Gestresste Vögel selbst bei wenig Böllerlärm
Eine Besonderheit zeigte sich im Coronawinter 2020/2021: Wegen des Lockdowns wurden in vielen Ländern Verbote ausgesprochen, Feuerwerk zu verkaufen. Mit der Folge, dass deutlich weniger Feuerwerk gezündet wurde. Trotzdem zeigten zwei der untersuchten Gänsearten eine deutliche Verhaltensänderung. Den Forschenden zufolge ist das ein Indiz dafür, dass selbst scheinbar geringfügige Störungen dazu führen, dass – zumindest in strengen Wintern – das Überleben der Tiere durch Energieverluste unsicher wird.

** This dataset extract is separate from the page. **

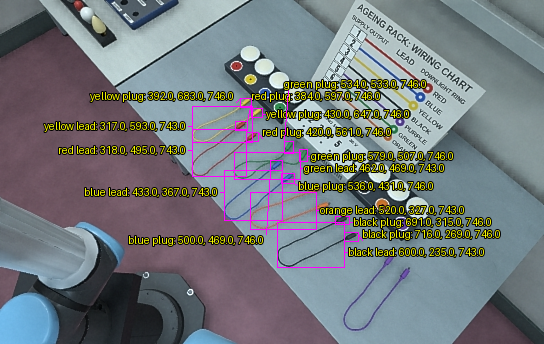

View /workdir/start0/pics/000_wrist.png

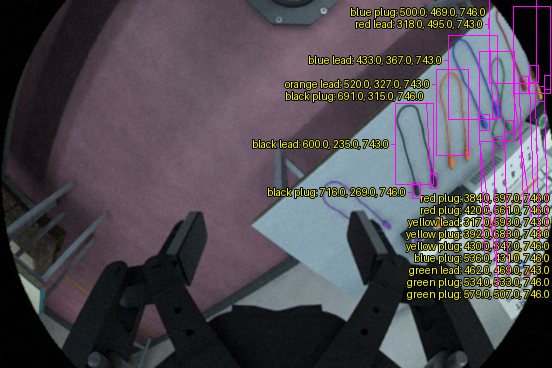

Schon 2011 hatten niederländische Forschende anhand von Daten eines Wetterradars gezeigt, dass in einem Natura-2000-Schutzgebiet Tausende von Vögeln in der Sylvesternacht kurz nach Mitternacht aufflogen. Und zwar für mindestens 45 Minuten und bis in eine Höhe von 500 Metern – weit höher, als die Tiere normalerweise zu ihren Futterplätzen fliegen. Eine schweizerische Studie aus dem Jahr 2015 kam zu dem Ergebnis, dass Vögel Gebiete, aus denen sie geflüchtet sind, tagelang meiden. Erst nach drei bis zehn Tagen, so die Forschenden, entsprach die Zahl der Wasservögel wieder den Werten vor dem Feuerwerk.
Neben der "nächtlichen Ruhestörung" kann Feuerwerk aber auch unmittelbar gesundheitsschädliche oder gar tödliche Konsequenzen für Vögel haben: So sollen bei einem Silvesterfeuerwerk in Prag zum Jahreswechsel 2013/14 Vögel verletzt oder tot in die Zuschauermenge gefallen sein. Zu Jahresbeginn 2021 erhitzte eine Meldung aus Rom die Gemüter von Tierfreundinnen und -freunden: Hunderte Stare waren dort, offenbar aufgeschreckt durch Böllerlärm, durch die Häuserfluchten geflattert und zu Hunderten gegen Glasfassaden geprallt. Und das, obwohl der geräuschvolle Silvesterbrauch sogar behördlich untersagt war.